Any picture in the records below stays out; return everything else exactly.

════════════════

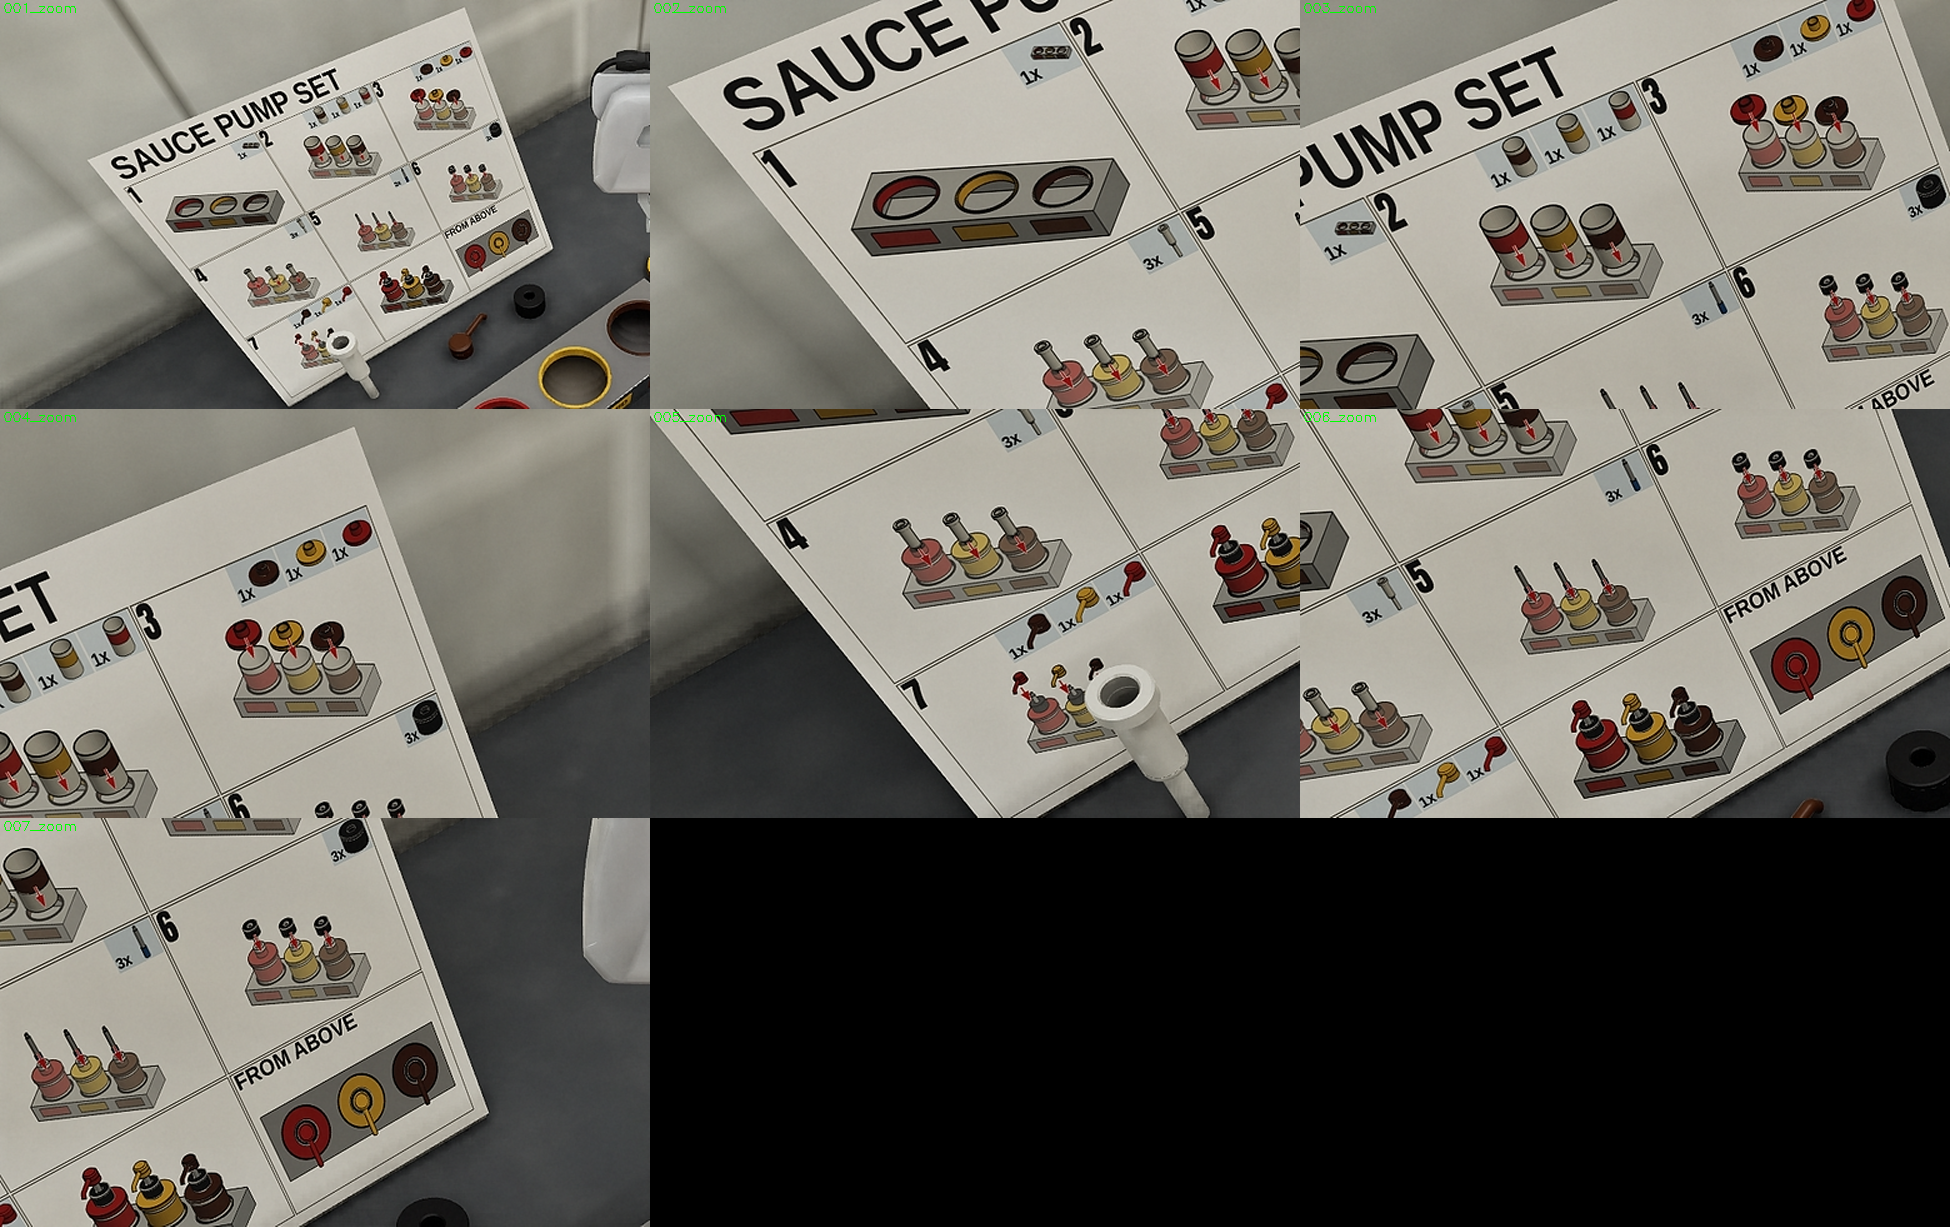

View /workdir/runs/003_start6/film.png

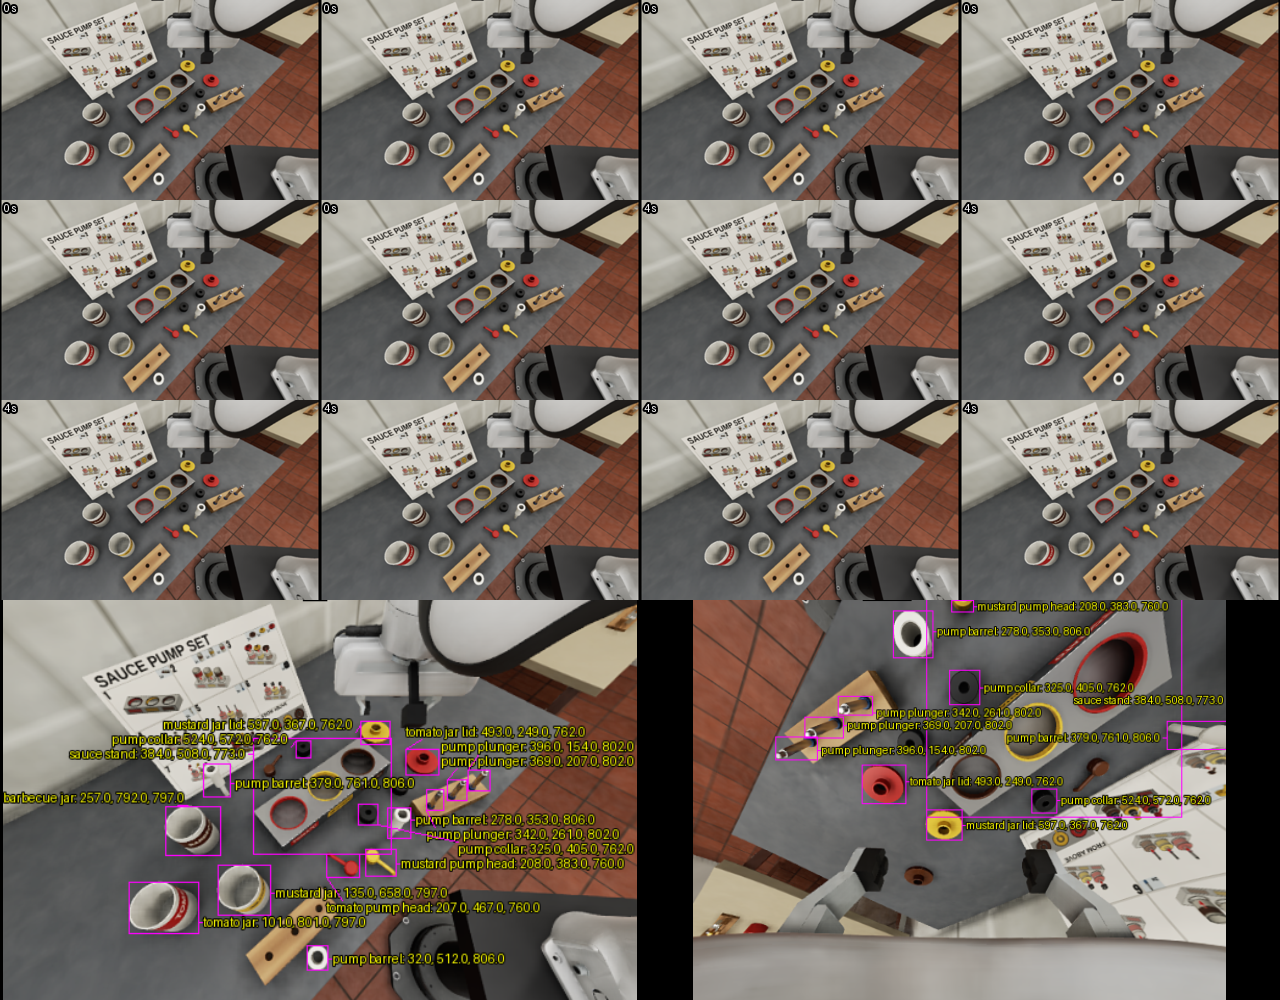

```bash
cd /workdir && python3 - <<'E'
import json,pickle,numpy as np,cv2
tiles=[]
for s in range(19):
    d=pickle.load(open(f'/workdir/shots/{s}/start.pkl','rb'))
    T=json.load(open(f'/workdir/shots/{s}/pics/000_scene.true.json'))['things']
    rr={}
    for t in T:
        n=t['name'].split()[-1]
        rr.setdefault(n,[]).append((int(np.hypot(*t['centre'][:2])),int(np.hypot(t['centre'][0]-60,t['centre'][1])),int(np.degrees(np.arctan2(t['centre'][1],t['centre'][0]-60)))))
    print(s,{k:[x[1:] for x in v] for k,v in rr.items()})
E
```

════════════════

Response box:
View /workdir/runs/003_start6/film.png


```bash
cd /workdir && python3 - <<'E'
import json,pickle,numpy as np,cv2
tiles=[]
for s in range(19):
    d=pickle.load(open(f'/workdir/shots/{s}/start.pkl','rb'))
    T=json.load(open(f'/workdir/shots/{s}/pics/000_scene.true.json'))['things']
    rr={}
    for t in T:
        n=t['name'].split()[-1]
        rr.setdefault(n,[]).append((int(np.hypot(*t['centre'][:2])),int(np.hypot(t['centre'][0]-60,t['centre'][1])),int(np.degrees(np.arctan2(t['centre'][1],t['centre'][0]-60)))))
    print(s,{k:[x[1:] for x in v] for k,v in rr.items()})
E
```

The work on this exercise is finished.